Иван пересек комнату и, высунувшись из окна, долго смотрел во тьму. Ничего подозрительного не заметив, он поднял Стефани и, осторожно ступая, перенес ее через битое стекло к двери.

— Побудь здесь, — сказал он, опустив девушку. — Никуда отсюда не уходи. Я посмотрю снаружи дом. Мне не хотелось бы, чтобы ты бродила со мной в своей ночной рубашке.

Минут через пять он вернулся.

— Я ничего не нашел. Иду звонить в полицию.

Стефани схватила его за рубашку.

— Нет! Ты не сделаешь этого. Никто сюда больше не приедет. Что я скажу Эйлин Платц? Ей не понравится история о старике в сером, который прячется в туалетах и влетает в комнаты через окно. Это попадет в газеты. Напишут, что здесь живут ненормальные. Я хочу сказать, черт побери, что у меня и так хватает проблем с Мелоди, которая бродит по галерее.

Он понимал правильность доводов, и губы его сжимались.

— Ну ладно, но ты же не можешь спать здесь, я тебя одну не оставлю. Это отнюдь не безопасно. Этот мертвец определенно предпочитает твою комнату. — Он подхватил ее под колени и поднял на руки. Затем осторожно закрыл дверь и понес Стефани через холл. — Ты можешь провести ночь у меня. — «Это знак свыше», — решил он и облизал верхнюю губу кончиком языка. И более важный, чем телефонный звонок. Не обратить внимания на такой явный знак было бы ошибкой. — Мы сможем мило побеседовать о соблазнении. Ты не возражаешь?

— Ты что, издеваешься надо мной? Как ты можешь сейчас думать о сексе? Здесь где-то носится мертвец. А почему ты одет? Ты даже не снял туфли.

— У меня еще были дела.

«Дела обувной фабрики», — подумал он с отвращением. Он не был создан для этих обувных дел. У него была надежда когда-нибудь, а лучше очень скоро, покончить с этой главой своей жизни. Он очень нежно поцеловал ее губы.

— А ты меня все еще подозреваешь, так ведь?

— Я не знаю, что и думать, моя нервная система совершенно расшатана. Я слишком много лет была полицейским. Я слишком много дней прожила рядом с Мелоди.

Он увлек ее в свою комнату и запер дверь.

— Теперь надо расслабиться, — сказал он, хищно улыбаясь. Ему и самому надо было расслабиться. Он ни разу по-настоящему не выспался с тех пор, как встретил Стефани.

Расслабиться?
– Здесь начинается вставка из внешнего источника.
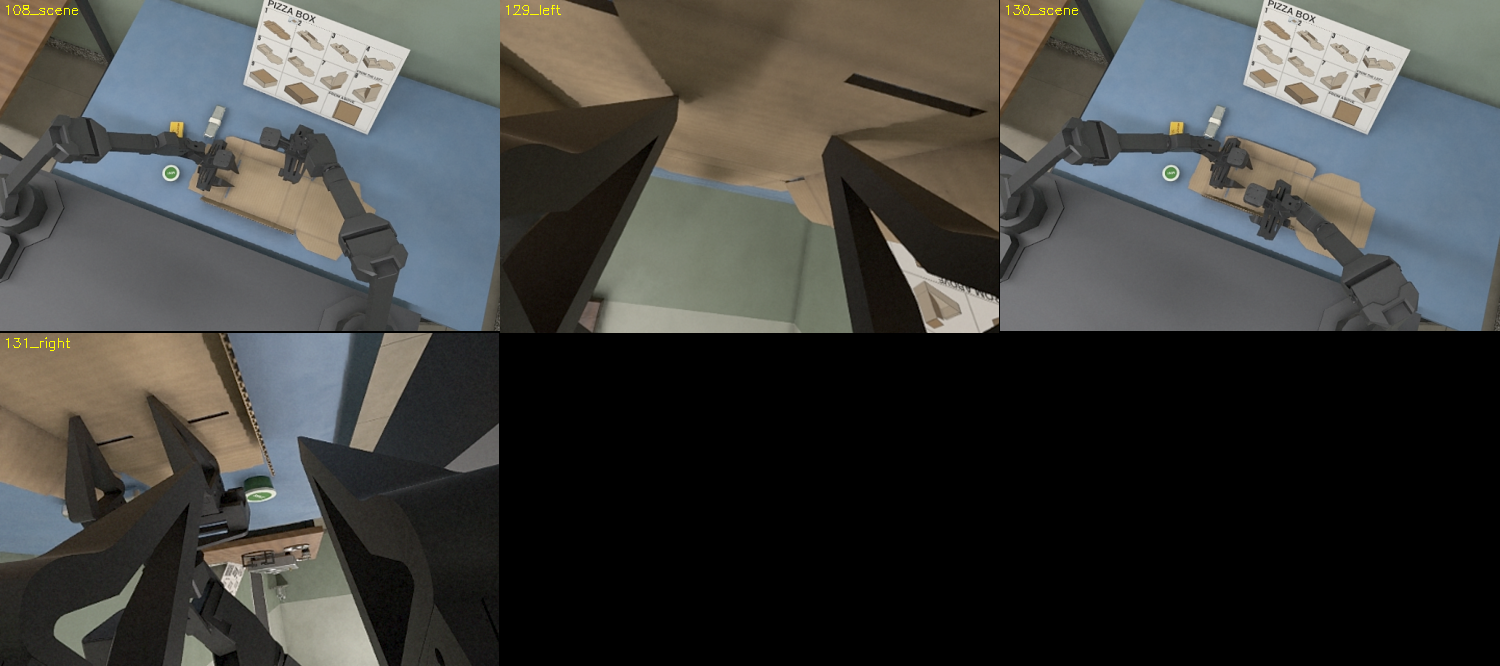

В его спальне? В ночной рубашке? Да она никогда не чувствовала себя в большем смятении, чем сейчас! Забавно, всего несколько мгновений назад, когда она была одна в своей спальне, ей казалось, что было бы так чудесно провести ночь рядом с Иваном Расмусеном, а теперь, когда это стало реально возможным, она чувствовала себя не в своей тарелке.

Его рука лежала на ее бедрах, глаза смотрели в ее глаза и видели зеркальное отражение собственного волнения и страха. Он абсолютно искренне предпочел бы подождать еще какое-то время, прежде чем лечь с ней в постель, но в настоящий момент было совершенно невозможно оставить ее одну, такую беззащитную. С другой стороны, ему представлялось совершенно невозможным провести рядом с ней ночь и не заняться любовью. Он поиграл большим пальцем резинкой ее трусиков, испытывая чудное наслаждение от такой незатейливой ласки, и провел ладонями по ее бокам к вздымающейся груди. Он чувствовал, как дрожь пробегает по ее телу и видел лицо, светившееся от удовольствия.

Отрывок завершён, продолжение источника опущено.